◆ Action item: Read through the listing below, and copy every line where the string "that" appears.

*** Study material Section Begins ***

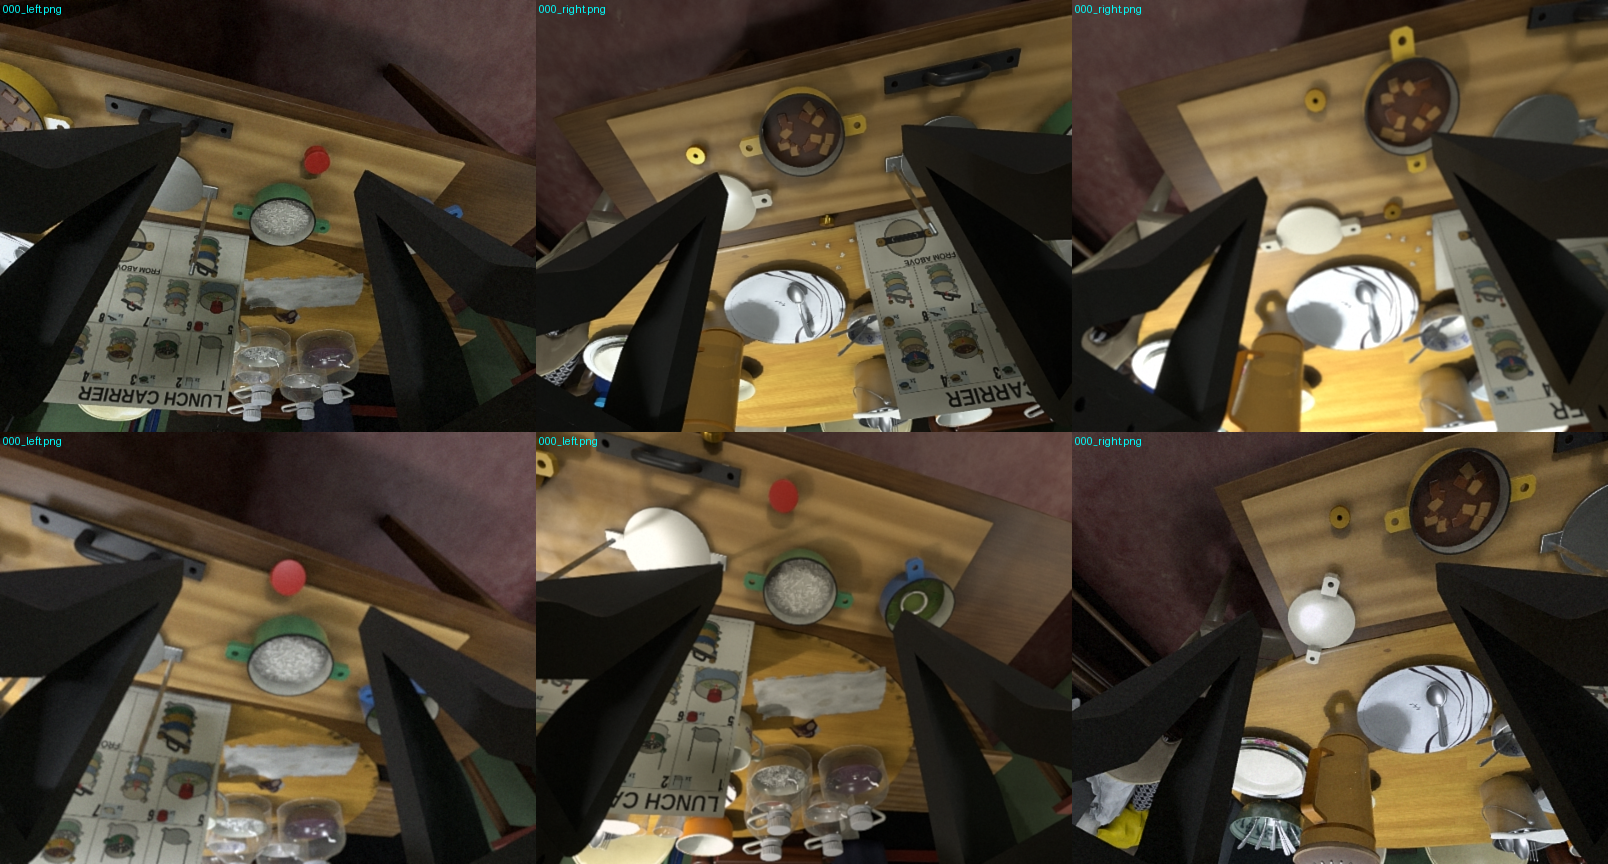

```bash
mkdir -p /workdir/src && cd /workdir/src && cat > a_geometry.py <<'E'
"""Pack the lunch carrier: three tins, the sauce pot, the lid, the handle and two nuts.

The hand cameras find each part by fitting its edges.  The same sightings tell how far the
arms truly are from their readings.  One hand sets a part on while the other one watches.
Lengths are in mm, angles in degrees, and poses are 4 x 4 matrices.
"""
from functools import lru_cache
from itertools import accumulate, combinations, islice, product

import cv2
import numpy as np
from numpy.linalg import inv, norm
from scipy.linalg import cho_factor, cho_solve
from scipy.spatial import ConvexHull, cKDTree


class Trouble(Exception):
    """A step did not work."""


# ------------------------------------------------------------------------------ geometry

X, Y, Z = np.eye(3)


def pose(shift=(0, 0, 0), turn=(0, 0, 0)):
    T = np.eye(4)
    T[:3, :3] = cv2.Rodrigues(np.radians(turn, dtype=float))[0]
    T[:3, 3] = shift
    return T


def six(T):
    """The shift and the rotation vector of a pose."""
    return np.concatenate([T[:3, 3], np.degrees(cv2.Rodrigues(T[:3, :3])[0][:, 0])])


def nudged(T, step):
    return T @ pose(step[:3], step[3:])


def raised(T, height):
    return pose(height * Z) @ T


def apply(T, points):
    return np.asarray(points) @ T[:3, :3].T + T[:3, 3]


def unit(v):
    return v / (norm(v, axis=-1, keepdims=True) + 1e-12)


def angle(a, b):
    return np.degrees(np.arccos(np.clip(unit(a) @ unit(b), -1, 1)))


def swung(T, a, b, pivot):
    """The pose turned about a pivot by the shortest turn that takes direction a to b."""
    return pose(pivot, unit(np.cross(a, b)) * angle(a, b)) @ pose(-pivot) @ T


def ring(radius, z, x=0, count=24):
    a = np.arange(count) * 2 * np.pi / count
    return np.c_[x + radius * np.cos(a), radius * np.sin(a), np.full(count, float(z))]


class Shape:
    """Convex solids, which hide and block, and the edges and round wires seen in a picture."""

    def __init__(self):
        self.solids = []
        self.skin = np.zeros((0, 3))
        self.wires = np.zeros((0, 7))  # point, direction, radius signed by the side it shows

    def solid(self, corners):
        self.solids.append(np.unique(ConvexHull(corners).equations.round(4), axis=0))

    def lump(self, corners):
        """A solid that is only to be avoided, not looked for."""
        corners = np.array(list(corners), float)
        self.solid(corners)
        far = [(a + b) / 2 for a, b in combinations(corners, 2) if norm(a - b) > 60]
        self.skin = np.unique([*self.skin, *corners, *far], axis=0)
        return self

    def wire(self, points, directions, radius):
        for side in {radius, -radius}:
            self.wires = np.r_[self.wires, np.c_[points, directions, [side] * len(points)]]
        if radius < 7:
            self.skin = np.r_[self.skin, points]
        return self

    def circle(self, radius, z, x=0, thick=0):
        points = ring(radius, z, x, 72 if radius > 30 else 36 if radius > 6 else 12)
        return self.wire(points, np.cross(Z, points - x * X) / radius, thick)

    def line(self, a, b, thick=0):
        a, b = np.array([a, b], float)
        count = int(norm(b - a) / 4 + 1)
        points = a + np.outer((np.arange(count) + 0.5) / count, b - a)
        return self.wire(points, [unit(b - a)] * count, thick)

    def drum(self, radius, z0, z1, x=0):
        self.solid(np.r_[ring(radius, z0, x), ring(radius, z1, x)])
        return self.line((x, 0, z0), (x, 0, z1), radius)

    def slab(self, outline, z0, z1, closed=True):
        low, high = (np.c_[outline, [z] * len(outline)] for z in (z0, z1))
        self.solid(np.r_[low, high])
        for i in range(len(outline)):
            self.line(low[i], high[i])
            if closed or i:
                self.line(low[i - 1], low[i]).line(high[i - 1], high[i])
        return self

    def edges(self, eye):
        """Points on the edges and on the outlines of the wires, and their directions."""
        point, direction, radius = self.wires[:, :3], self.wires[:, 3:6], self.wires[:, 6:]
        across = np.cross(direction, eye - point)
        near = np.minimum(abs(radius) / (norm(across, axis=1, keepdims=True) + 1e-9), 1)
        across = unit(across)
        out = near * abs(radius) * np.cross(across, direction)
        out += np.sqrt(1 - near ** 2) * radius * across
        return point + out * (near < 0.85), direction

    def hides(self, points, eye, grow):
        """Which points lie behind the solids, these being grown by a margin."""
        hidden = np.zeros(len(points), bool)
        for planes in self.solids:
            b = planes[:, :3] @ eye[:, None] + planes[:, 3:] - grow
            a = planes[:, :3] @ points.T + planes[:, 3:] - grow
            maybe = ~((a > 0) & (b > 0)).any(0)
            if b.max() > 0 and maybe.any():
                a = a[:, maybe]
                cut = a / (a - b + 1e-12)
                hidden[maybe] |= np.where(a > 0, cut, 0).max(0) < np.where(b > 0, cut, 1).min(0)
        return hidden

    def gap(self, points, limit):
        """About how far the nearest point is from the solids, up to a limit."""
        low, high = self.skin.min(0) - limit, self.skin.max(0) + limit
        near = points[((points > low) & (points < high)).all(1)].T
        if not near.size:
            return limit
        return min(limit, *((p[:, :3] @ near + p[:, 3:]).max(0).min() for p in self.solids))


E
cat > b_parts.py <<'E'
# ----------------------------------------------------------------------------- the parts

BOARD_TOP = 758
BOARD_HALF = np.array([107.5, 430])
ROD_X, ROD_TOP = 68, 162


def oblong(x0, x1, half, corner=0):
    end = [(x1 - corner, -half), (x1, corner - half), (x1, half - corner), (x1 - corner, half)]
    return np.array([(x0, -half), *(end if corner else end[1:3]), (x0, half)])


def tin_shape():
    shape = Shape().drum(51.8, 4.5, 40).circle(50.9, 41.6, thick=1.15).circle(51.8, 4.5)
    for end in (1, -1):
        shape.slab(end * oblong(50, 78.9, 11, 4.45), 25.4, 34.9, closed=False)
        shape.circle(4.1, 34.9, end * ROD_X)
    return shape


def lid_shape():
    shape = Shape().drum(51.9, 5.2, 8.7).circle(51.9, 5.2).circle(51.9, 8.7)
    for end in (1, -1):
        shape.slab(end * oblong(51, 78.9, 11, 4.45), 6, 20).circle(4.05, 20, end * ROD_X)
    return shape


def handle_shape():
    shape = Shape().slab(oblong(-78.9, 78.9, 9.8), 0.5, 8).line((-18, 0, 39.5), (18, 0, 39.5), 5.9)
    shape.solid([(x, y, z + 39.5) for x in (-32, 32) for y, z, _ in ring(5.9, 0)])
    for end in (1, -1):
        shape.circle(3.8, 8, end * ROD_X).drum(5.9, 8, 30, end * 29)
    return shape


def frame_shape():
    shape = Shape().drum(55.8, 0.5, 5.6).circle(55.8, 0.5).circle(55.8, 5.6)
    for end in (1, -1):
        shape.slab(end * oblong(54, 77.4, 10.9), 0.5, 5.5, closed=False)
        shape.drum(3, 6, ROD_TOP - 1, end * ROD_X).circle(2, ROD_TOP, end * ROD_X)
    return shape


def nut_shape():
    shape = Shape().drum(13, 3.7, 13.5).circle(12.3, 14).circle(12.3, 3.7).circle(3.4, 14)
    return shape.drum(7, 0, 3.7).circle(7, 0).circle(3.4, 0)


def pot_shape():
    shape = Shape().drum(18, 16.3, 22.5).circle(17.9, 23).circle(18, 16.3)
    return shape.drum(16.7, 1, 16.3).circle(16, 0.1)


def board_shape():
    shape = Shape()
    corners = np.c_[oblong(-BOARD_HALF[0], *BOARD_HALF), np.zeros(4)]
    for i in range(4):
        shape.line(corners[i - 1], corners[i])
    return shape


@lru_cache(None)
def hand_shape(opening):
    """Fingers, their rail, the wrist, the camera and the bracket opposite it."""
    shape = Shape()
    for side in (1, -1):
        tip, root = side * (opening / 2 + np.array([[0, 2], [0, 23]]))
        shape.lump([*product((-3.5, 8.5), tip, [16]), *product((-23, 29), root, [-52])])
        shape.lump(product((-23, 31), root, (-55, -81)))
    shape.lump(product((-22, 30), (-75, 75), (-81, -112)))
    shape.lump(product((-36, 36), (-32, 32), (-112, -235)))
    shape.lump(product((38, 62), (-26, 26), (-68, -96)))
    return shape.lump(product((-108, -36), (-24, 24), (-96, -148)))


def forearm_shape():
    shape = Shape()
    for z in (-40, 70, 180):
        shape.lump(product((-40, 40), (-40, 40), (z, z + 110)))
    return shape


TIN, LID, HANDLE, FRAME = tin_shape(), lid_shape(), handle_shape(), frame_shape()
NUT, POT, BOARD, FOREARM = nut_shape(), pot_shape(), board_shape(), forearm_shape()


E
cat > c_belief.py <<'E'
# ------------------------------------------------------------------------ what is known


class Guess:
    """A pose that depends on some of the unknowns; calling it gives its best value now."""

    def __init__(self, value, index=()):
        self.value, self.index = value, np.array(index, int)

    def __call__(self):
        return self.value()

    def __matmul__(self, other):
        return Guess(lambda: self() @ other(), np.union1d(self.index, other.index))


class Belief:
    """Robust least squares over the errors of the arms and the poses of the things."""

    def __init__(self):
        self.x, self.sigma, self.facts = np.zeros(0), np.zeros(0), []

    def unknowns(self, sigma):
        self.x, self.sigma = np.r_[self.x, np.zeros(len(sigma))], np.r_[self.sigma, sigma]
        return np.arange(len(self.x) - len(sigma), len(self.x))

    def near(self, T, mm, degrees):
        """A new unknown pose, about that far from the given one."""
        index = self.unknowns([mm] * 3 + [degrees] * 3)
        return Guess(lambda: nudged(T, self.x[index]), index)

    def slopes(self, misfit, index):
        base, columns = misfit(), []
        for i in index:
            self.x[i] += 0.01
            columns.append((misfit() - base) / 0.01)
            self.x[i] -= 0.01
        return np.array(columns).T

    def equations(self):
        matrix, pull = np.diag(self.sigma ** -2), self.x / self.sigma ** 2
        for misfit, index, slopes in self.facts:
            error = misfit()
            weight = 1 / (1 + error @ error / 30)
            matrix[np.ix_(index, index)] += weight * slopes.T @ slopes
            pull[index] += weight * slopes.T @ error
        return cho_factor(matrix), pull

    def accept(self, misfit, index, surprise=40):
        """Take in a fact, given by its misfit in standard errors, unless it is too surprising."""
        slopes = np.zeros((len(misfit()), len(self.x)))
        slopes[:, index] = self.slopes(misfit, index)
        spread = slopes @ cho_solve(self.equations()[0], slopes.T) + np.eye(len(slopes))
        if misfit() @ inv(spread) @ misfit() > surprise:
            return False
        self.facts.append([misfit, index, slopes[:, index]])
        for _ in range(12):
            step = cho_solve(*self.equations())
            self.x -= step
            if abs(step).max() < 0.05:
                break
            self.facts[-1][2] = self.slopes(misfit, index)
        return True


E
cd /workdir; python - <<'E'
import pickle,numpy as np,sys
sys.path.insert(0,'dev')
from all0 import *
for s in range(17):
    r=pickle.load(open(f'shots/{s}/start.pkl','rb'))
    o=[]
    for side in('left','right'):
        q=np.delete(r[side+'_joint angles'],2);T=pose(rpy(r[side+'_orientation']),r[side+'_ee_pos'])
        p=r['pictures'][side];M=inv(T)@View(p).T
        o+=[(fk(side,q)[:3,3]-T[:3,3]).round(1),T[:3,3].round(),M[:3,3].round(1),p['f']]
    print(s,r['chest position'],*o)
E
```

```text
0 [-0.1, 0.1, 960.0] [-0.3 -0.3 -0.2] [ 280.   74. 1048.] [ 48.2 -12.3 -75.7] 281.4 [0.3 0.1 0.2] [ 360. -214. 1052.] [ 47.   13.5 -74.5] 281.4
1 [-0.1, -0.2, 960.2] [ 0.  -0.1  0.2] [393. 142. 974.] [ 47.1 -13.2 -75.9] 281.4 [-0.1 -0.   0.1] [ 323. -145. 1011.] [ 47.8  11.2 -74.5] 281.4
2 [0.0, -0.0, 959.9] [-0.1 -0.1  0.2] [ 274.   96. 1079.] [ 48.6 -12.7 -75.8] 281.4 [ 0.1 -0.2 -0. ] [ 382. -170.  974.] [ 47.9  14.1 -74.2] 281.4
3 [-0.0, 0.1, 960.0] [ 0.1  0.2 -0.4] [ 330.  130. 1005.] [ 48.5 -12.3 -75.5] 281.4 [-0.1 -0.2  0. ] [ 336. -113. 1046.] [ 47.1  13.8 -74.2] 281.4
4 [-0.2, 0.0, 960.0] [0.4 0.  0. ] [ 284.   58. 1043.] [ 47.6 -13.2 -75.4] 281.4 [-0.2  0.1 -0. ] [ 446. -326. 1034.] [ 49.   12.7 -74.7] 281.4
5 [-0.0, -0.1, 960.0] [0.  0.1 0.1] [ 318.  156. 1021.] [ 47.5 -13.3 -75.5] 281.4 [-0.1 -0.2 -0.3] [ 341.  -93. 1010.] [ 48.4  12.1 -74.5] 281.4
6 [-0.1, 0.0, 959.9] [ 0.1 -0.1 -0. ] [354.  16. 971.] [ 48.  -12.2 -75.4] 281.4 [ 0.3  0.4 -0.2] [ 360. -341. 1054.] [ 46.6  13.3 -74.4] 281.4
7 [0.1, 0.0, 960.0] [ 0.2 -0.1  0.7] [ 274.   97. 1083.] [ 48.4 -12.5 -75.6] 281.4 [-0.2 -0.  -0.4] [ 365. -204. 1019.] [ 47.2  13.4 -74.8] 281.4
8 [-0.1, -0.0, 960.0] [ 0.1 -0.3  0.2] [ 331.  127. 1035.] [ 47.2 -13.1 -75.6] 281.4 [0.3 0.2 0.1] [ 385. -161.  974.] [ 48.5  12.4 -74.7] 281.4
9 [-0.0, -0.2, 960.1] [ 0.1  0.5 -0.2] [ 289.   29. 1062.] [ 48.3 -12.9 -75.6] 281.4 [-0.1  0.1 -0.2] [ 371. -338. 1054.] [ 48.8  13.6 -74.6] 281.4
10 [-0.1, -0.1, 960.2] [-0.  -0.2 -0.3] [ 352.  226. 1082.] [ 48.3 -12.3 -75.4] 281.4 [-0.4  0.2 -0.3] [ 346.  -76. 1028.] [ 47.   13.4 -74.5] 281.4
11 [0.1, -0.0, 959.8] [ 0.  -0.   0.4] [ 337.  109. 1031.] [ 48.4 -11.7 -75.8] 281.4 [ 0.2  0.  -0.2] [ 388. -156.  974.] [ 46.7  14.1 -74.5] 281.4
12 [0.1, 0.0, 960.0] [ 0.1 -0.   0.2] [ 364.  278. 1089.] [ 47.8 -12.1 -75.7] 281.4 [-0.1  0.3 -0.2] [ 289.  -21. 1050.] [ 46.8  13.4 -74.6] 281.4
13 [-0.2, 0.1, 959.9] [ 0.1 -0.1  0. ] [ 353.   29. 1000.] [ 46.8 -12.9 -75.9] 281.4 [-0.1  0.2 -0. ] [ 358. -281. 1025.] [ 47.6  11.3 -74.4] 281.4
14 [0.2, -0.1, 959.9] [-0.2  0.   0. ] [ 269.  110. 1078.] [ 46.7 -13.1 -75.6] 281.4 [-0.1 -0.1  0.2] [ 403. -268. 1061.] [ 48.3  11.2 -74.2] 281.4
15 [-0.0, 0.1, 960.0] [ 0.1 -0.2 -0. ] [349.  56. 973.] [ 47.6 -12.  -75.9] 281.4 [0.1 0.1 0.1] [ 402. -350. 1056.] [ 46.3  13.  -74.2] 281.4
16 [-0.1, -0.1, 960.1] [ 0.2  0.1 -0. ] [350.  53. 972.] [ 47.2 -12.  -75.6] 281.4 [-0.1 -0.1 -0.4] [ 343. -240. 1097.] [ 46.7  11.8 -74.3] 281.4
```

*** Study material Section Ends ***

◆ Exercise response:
    """The pose turned about a pivot by the shortest turn that takes direction a to b."""
        """A solid that is only to be avoided, not looked for."""
    """A pose that depends on some of the unknowns; calling it gives its best value now."""
        """A new unknown pose, about that far from the given one."""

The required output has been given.